What about the argument that this places more of a burden on the judicial system to try to go over these cases again, resentence people? And hasn’t a jury already possibly taken into account a lot of those potentially mitigating factors when the case was tried?
No, the jury never got a chance to take into account any of those mitigating factors because it was a mandatory sentence, and they didn’t have to; they were looking at guilt or innocence. We’re not going back at the guilt or innocence. We’re talking about what is a constitutional sentence. I don’t think revisiting 62 cases is an excessive burden on the commonwealth when we’re talking about fundamental fairness in the interests of justice.
Should it just be a simple, “OK, you can’t do mandatory life without parole, but it’s still an option on the table”?
Under our state Constitution, I don’t believe that life without parole should be allowed. I think it does in fact inflict cruel or unusual punishment on a juvenile because it’s deciding at ages 14, 15, 16 or 17 that in fact that child will never grow and change and be fit to re-enter society.
Another interesting issue that came up was whether it’s meaningful to even make someone eligible for parole. Statistics pointed out the number of those convicted of second degree murder who were parole-eligible and were released. Why is that an argument here?
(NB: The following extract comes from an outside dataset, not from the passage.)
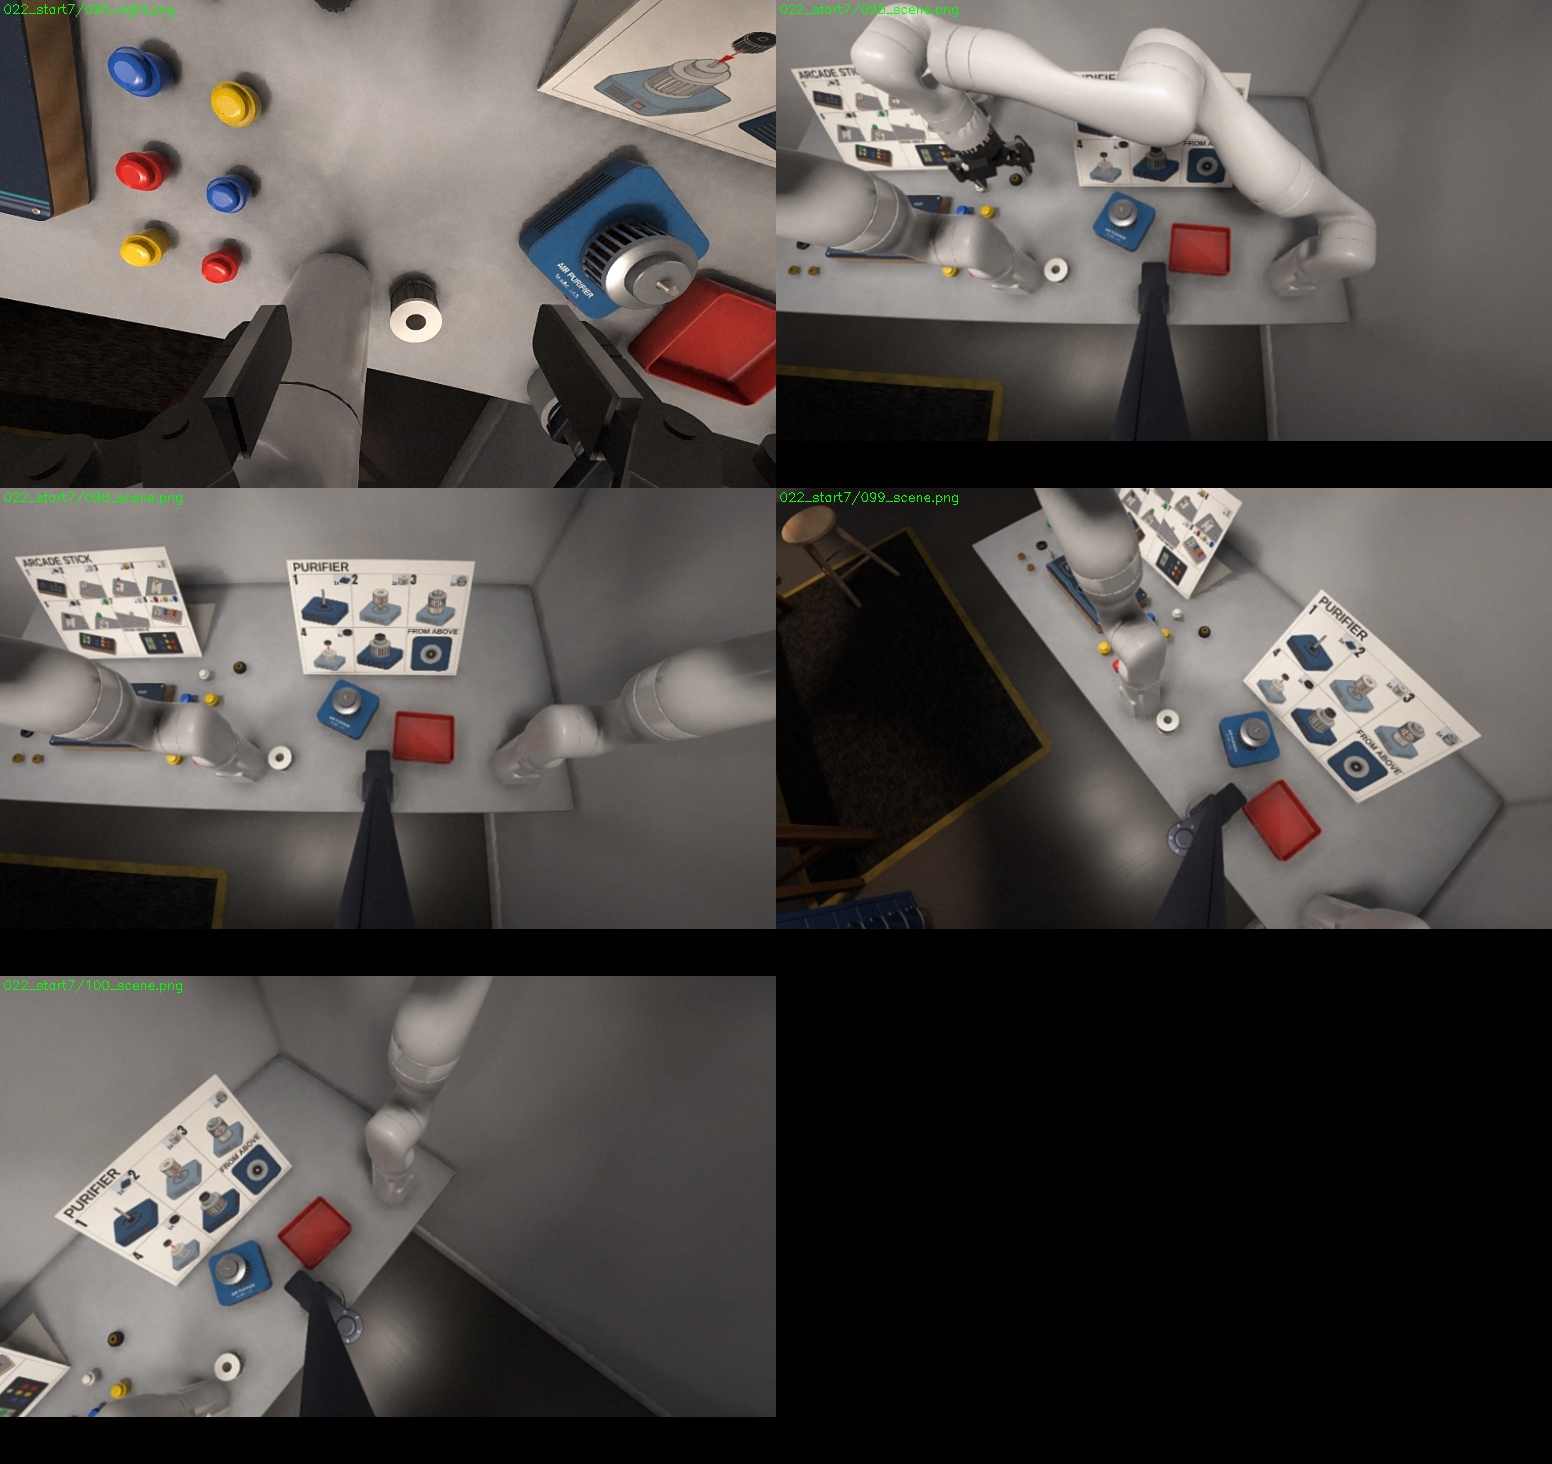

Parole is uncertain; it’s unpredictable. And the data shows that if you are a juvenile at the time of your crime, it’s unlikely. We’ve reviewed the parole decisions going back to 2010, and any person who was sentenced as a juvenile for a second degree murder, making them eligible for parole, has not yet received parole regardless of how they’ve grown and changed because the fact is that [what] the parole board seems to look at and focus on are very different than the real-life factors.
One of the justices questioned whether that was something the high court can even take up because that’s a separation of powers here, and it’s a different branch of government. Why is that relevant to this argument do you think?
Well, it’s relevant to this argument because if the commonwealth is relying on the parole board to do the sentencing or the resentencing, it raises separation of power issues because the parole board is part of the executive branch, and it’s only the judiciary that does sentencing.